Asymptotical stability for $x'=-x^3$ and $x'=x^3$ The task is to check that the stationary point $x_0=0$  is asymptotically stable for the equation $x'=-x^3$,but is not asymptotically stable for the equation $x'=x^3$, despite the fact that that linearised equation in both cases is $x'=0$. 
I know that $x_0$ is asymptotically stable if:


*

*$x_0$ is stable

*$ \exists \delta >0$ that  $ ||x-x_0|| < \delta \Rightarrow \lim_{t\to\infty}||\varphi (t,x) - x_0|| =0$
I've tried to find solution of both equations and then use this definition but it led me nowhere. How should I proceed with this type of tasks? 
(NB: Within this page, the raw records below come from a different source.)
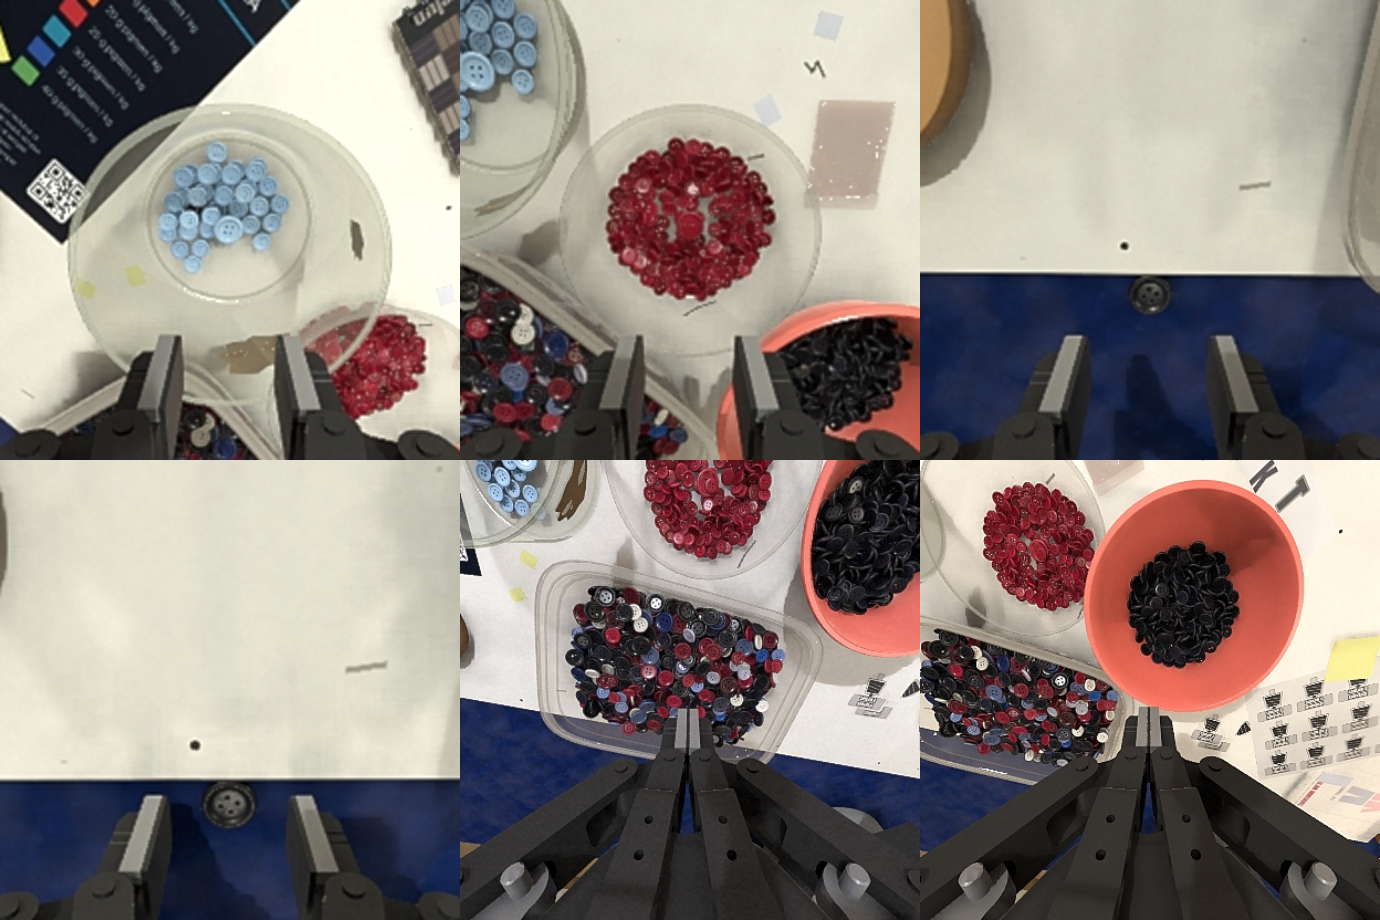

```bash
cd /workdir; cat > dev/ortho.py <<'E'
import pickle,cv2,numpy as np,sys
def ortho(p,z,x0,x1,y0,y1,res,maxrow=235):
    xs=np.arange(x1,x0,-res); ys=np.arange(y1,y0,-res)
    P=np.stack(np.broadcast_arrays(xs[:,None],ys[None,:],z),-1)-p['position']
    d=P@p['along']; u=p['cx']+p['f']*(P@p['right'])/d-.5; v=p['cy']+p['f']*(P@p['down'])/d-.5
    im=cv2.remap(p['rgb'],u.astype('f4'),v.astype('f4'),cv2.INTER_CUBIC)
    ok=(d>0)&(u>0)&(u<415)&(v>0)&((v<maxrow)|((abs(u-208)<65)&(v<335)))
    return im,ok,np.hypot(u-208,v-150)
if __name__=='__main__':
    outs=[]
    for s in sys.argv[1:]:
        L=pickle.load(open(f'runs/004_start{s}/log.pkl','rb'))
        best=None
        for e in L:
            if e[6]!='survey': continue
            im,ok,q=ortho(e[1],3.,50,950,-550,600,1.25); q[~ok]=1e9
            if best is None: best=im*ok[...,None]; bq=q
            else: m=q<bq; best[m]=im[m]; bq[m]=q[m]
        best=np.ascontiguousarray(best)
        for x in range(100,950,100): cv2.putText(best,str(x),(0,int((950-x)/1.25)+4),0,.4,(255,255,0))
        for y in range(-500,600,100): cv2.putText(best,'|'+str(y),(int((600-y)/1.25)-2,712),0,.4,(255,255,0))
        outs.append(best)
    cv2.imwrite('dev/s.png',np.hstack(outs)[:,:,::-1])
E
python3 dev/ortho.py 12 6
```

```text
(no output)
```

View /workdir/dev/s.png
 A: You can use the Lyapunov function $V(x)=x^2$. For the system
$$\tag{1}
\dot x= -x^3
$$
the derivative along the trajectories is
$$
\dot V\Big|_{(1)}= 2x\dot x= -2x^4.
$$
It is negative definite, so the the equilibrium point $x=0$ is asymptotically stable.
For the system
$$\tag{2}
\dot x= x^3
$$
the derivative along the trajectories is
$$
\dot V\Big|_{(1)}= 2x\dot x= 2x^4.
$$
It is positive definite, so the the equilibrium point $x=0$ is unstable.
Alternatively, you can notice the fact that for the system (1) $x(t)$ decreases (because $\dot x<0$) when $x(t)>0$ and increases (because $\dot x>0$) when $x(t)<0$. Hence, the solutions always move toward zero, that is, the norm $\|x(t)-x_0\|=|x(t)|$ decreases. This implies stability of the origin. In order to prove asymptotic stability, consider the general solution to (1)
$$
x(t)=\frac1{\sqrt{C+2t}}.
$$
It tends to zero when $t\to+\infty$, thus, the origin is asymptotically stable.
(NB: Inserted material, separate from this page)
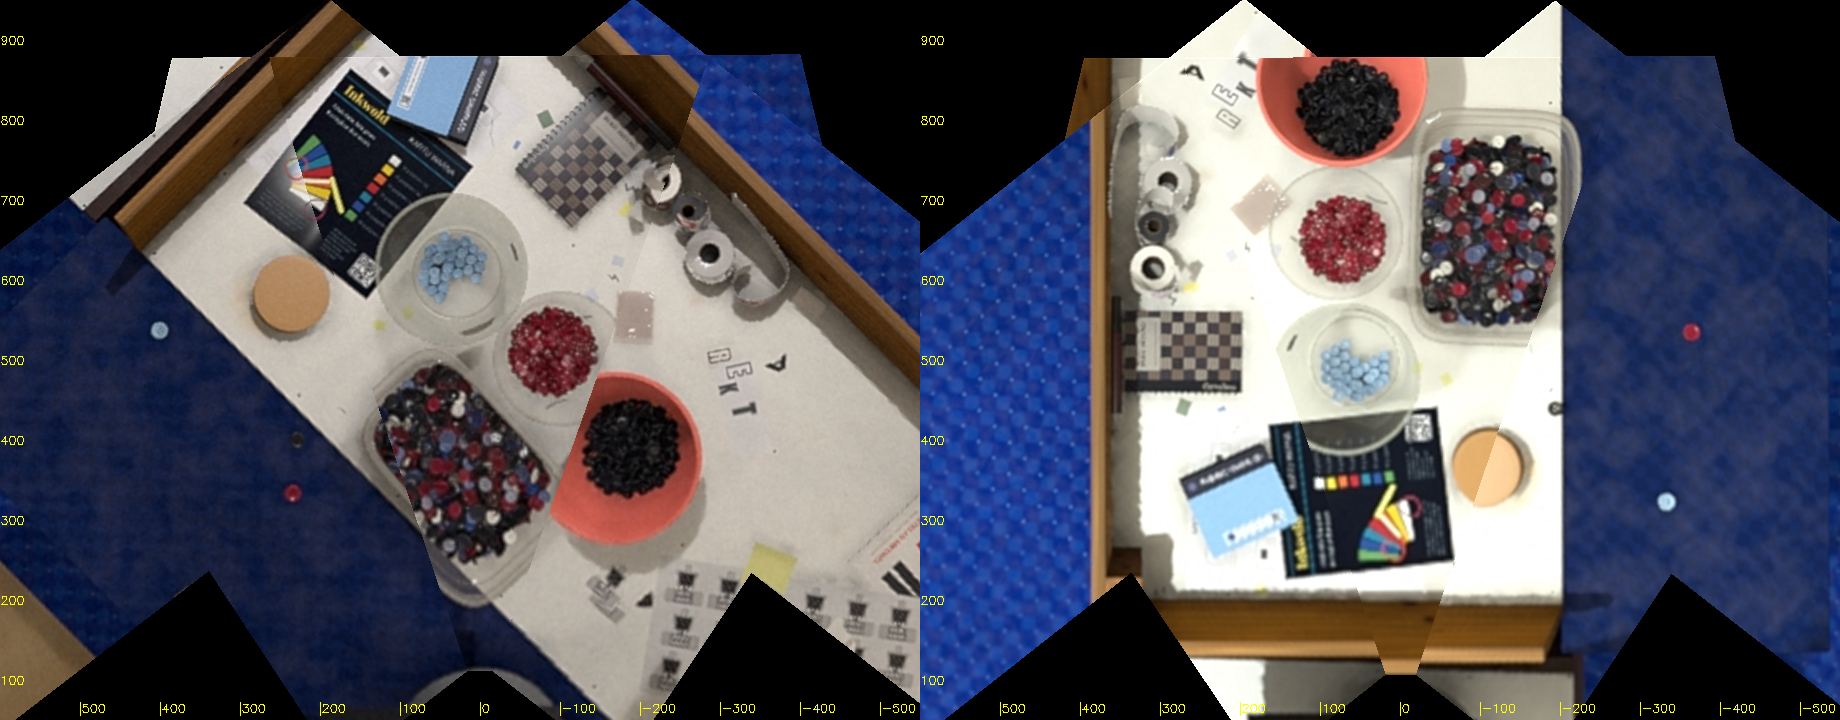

As for the system (2), $x(t)$ increases when $x(t)>0$ and decreases when $x(t)<0$. Hence, the direction is away from zero, the norm increases, hence, the origin is unstable. 
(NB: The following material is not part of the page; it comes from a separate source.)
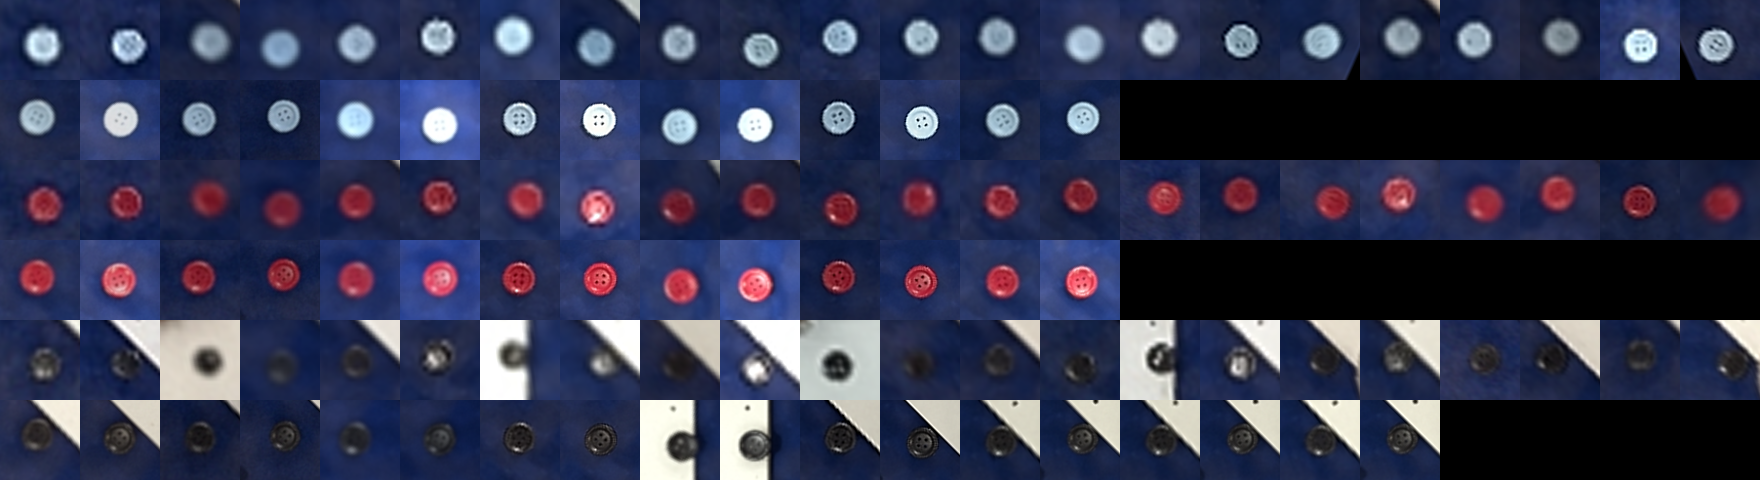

A: You can still use stability analysis for problems like this. Suppose we have $\dot{x} = f(x)$, with $f(x_0) = f^{(1)}(x_0) = ... = f^{(n-1)}(x_0) = 0$ but $f^{(n)}(x_0) \neq 0$. To examine the stability of $x_0$ let $x = x_0 + \varepsilon(t)$ where $\varepsilon$ is some small perturbation from the fixed point at $x = x_0$. Expanding $f(x) = f(x_0+\varepsilon)$ into a Taylor series about $\varepsilon = 0$ gives 
$$ f(\varepsilon) = f(x_0) + f^{(1)}(x_0)\varepsilon + \frac{1}{2}f^{(2)}(x_0)\varepsilon^2+...+\frac{1}{n!}f^{(n)}(x_0)\varepsilon^n + O(\varepsilon^{n+1})$$
In other words $$\dot{\varepsilon} \approx \frac{1}{n!}f^{(n)}(x_0)\varepsilon^n$$ 
This gives you a differential equation which you can solve and then look at the behaviour of the perturbation as $t \rightarrow \infty$. Do be careful though because sometimes the behaviour can depend on the initial sign of $\varepsilon$, in which case you have a semistable fixed point at $x = x_0$. 
Linear stability analysis is just a special case of this. 
In the problem that you mention, you would have $f(0) = f^{(1)}(0) = f^{(2)}(0) = 0$ and $f^{(3)}(0) = -6$.